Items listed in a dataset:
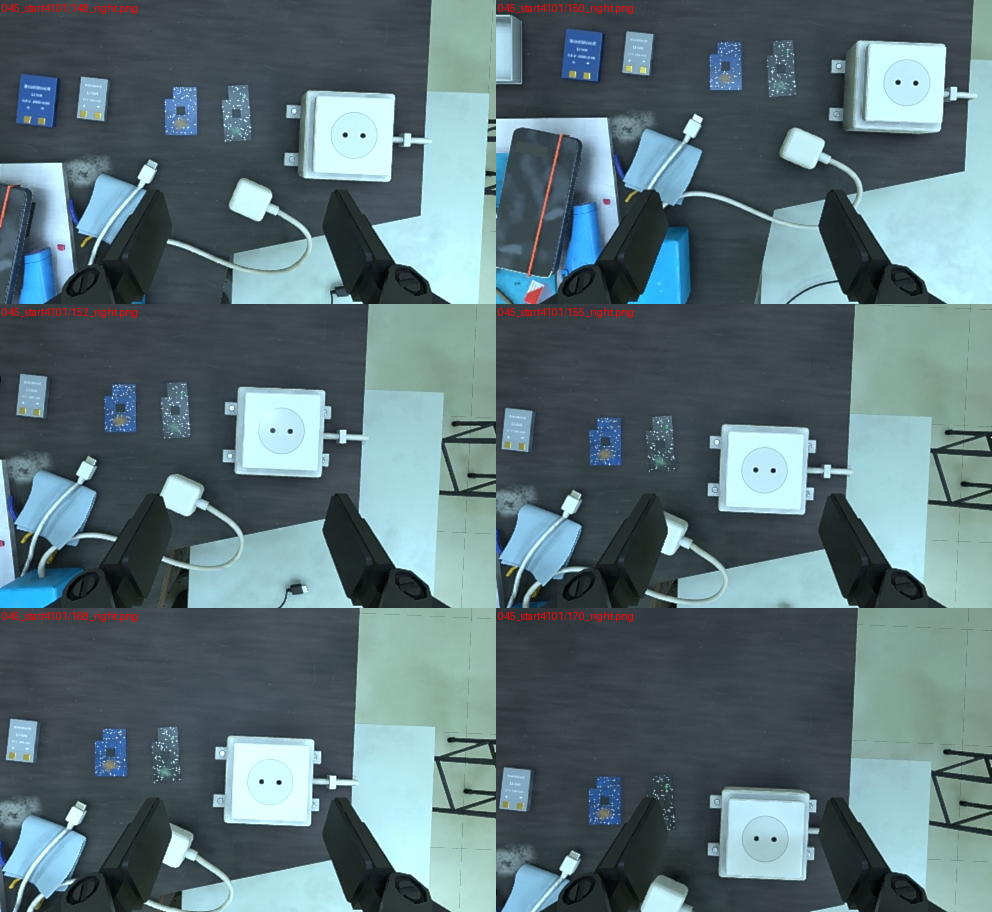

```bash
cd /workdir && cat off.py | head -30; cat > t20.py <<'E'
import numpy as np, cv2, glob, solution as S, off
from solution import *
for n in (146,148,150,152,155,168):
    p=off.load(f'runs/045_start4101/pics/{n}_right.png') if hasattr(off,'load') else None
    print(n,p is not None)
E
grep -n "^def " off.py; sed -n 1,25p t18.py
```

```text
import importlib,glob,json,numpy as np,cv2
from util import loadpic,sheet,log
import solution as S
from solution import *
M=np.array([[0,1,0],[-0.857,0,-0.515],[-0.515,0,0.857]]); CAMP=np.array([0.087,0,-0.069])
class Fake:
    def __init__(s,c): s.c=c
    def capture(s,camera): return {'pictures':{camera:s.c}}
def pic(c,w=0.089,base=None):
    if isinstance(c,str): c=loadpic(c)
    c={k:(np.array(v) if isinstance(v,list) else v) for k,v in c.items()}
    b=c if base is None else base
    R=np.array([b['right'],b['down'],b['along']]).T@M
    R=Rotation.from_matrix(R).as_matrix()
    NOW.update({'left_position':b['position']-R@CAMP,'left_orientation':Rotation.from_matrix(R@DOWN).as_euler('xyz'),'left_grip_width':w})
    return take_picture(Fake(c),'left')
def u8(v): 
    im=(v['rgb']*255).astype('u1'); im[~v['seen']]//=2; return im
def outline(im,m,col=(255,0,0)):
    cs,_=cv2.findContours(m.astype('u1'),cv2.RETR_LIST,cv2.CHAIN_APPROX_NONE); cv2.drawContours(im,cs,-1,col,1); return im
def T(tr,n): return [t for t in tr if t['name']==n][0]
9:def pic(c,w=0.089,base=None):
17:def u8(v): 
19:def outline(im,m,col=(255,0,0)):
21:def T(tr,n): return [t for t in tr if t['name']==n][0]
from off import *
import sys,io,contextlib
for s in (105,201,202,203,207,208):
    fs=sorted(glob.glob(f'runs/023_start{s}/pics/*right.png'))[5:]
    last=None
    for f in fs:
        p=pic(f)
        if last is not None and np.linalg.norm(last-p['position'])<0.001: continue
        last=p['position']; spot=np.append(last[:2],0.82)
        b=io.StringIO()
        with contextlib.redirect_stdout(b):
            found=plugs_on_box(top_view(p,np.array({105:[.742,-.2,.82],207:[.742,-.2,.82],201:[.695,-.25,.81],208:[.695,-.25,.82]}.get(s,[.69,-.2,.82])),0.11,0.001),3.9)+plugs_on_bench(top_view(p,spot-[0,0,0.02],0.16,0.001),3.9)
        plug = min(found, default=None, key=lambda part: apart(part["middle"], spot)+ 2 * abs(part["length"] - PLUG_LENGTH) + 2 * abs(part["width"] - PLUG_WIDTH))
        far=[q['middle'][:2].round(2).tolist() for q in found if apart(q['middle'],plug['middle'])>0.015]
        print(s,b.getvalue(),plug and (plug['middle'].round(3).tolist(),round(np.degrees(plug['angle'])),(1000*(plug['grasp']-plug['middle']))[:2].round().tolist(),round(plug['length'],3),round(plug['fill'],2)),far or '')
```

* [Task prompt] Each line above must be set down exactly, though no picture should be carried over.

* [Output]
```bash
cd /workdir && cat off.py | head -30; cat > t20.py <<'E'
import numpy as np, cv2, glob, solution as S, off
from solution import *
for n in (146,148,150,152,155,168):
    p=off.load(f'runs/045_start4101/pics/{n}_right.png') if hasattr(off,'load') else None
    print(n,p is not None)
E
grep -n "^def " off.py; sed -n 1,25p t18.py
```

```text
import importlib,glob,json,numpy as np,cv2
from util import loadpic,sheet,log
import solution as S
from solution import *
M=np.array([[0,1,0],[-0.857,0,-0.515],[-0.515,0,0.857]]); CAMP=np.array([0.087,0,-0.069])
class Fake:
    def __init__(s,c): s.c=c
    def capture(s,camera): return {'pictures':{camera:s.c}}
def pic(c,w=0.089,base=None):
    if isinstance(c,str): c=loadpic(c)
    c={k:(np.array(v) if isinstance(v,list) else v) for k,v in c.items()}
    b=c if base is None else base
    R=np.array([b['right'],b['down'],b['along']]).T@M
    R=Rotation.from_matrix(R).as_matrix()
    NOW.update({'left_position':b['position']-R@CAMP,'left_orientation':Rotation.from_matrix(R@DOWN).as_euler('xyz'),'left_grip_width':w})
    return take_picture(Fake(c),'left')
def u8(v): 
    im=(v['rgb']*255).astype('u1'); im[~v['seen']]//=2; return im
def outline(im,m,col=(255,0,0)):
    cs,_=cv2.findContours(m.astype('u1'),cv2.RETR_LIST,cv2.CHAIN_APPROX_NONE); cv2.drawContours(im,cs,-1,col,1); return im
def T(tr,n): return [t for t in tr if t['name']==n][0]
9:def pic(c,w=0.089,base=None):
17:def u8(v): 
19:def outline(im,m,col=(255,0,0)):
21:def T(tr,n): return [t for t in tr if t['name']==n][0]
from off import *
import sys,io,contextlib
for s in (105,201,202,203,207,208):
    fs=sorted(glob.glob(f'runs/023_start{s}/pics/*right.png'))[5:]
    last=None
    for f in fs:
        p=pic(f)
        if last is not None and np.linalg.norm(last-p['position'])<0.001: continue
        last=p['position']; spot=np.append(last[:2],0.82)
        b=io.StringIO()
        with contextlib.redirect_stdout(b):
            found=plugs_on_box(top_view(p,np.array({105:[.742,-.2,.82],207:[.742,-.2,.82],201:[.695,-.25,.81],208:[.695,-.25,.82]}.get(s,[.69,-.2,.82])),0.11,0.001),3.9)+plugs_on_bench(top_view(p,spot-[0,0,0.02],0.16,0.001),3.9)
        plug = min(found, default=None, key=lambda part: apart(part["middle"], spot)+ 2 * abs(part["length"] - PLUG_LENGTH) + 2 * abs(part["width"] - PLUG_WIDTH))
        far=[q['middle'][:2].round(2).tolist() for q in found if apart(q['middle'],plug['middle'])>0.015]
        print(s,b.getvalue(),plug and (plug['middle'].round(3).tolist(),round(np.degrees(plug['angle'])),(1000*(plug['grasp']-plug['middle']))[:2].round().tolist(),round(plug['length'],3),round(plug['fill'],2)),far or '')
```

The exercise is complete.